When Paul N. Wagner talks about digital government, he avoids the word “transformation.” For him, the better phrase is digital evolution. Transformation suggests a one-time leap. Evolution recognises that governments change in increments, layer by layer, often unevenly and across decades. The point is not to chase slogans but to keep moving - delivering services people can trust, investing in the infrastructure that makes progress possible, and creating the conditions for sustainable improvement.

That pragmatic tone ran throughout a recent conversation between The Hon. Victor Dominello and Paul, who serves as Chief Executive Officer of the Canadian Digital Service. and was one of the architects behind the first iteration of the country’s Digital Ambition. His perspective is grounded in both technical depth and policy experience, shaped by years working on Canada’s biggest service platforms. The message is consistent: government must be judged by the services it delivers and the trust it earns. Everything else is secondary.


Fixing the plumbing

Paul likes to describe much of his work as “plumbing.” It is the unglamorous foundation - data standards, hosting strategies, secure networks, shared identity - that most people never see but which determines whether anything else works. Without reliable plumbing, services fail, trust collapses, and every new program piles complexity onto already fragile systems.

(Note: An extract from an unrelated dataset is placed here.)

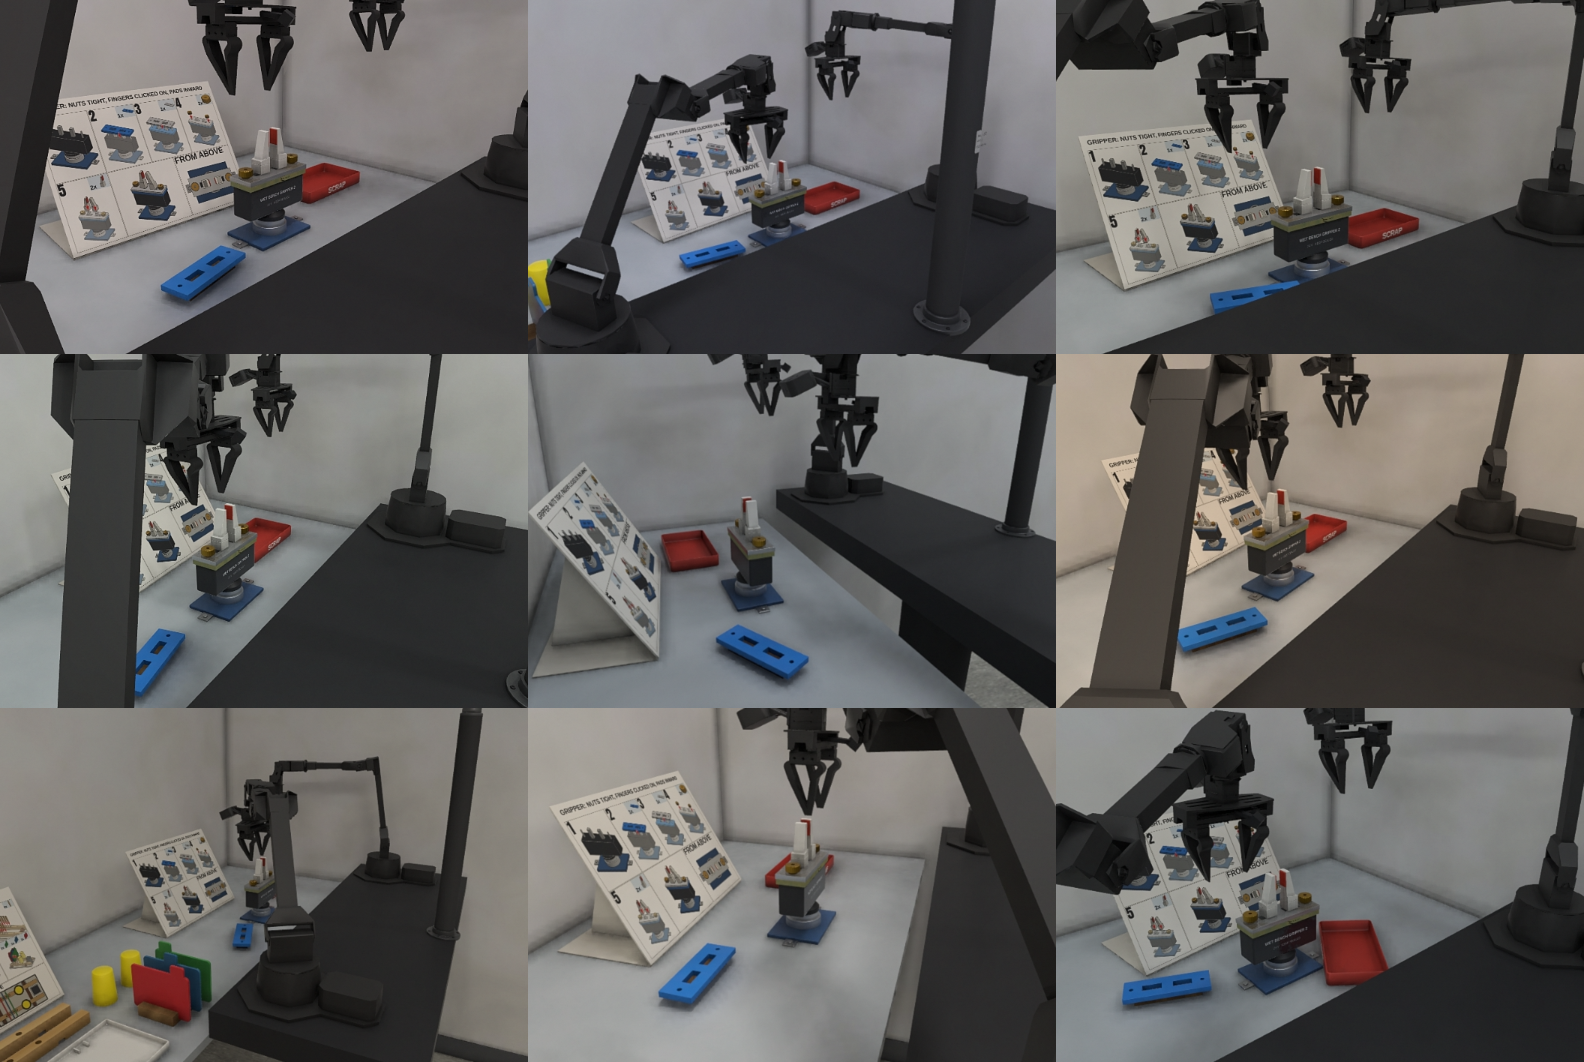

The Canadian Digital Ambition leans into this. It identifies shared foundations - digital identity, payments, data exchange, security - as public infrastructure, no less important than roads or bridges. These are the capabilities that allow governments to deliver consistently, to scale quickly, and to reduce duplication across departments. Investing in them may not make headlines, but without them no government can hope to move beyond fragmented projects.


Focus on domains, not abstractions

Another theme Paul returned to was the need to keep digital reform tied to specific domains. He cautioned against talking about “government at large” as if it were a single organisation. The better lens is to look at the systems that matter most to citizens: benefits delivery, immigration, public safety, public health, science and research.

 

Each of these domains has its own challenges, but they share common foundations. The task of government leaders is to build those foundations once, to the right standard, and make them available everywhere. Doing so not only reduces cost but also creates coherence: the citizen experiences government as one, not as dozens of different log-ins and processes.


Service and trust at the centre

Paul played a central role in shaping Canada’s Digital Ambition. Its first principle is unambiguous: build and deliver services that people trust. Trust is both the input and the outcome. Without trust, digital services will not be used. Without services that work, trust will never be earned.

This is why Paul avoids rhetorical flourishes. A glossy strategy is meaningless if people still cannot access benefits on time, if immigration systems crash, or if forms remain incomprehensible. He argued that trust comes from competence, reliability, and respect. Citizens judge government by the simplicity of their daily interactions, not by promises of future reform.


Digital public infrastructure as shared capital

The concept of digital public infrastructure (DPI) has become a global movement, and Paul sees it as central to Canada’s path forward. DPI means identity systems that let people authenticate themselves easily and securely; payment systems that can move funds quickly; and data exchange platforms that let departments share information without citizens having to resubmit the same details repeatedly.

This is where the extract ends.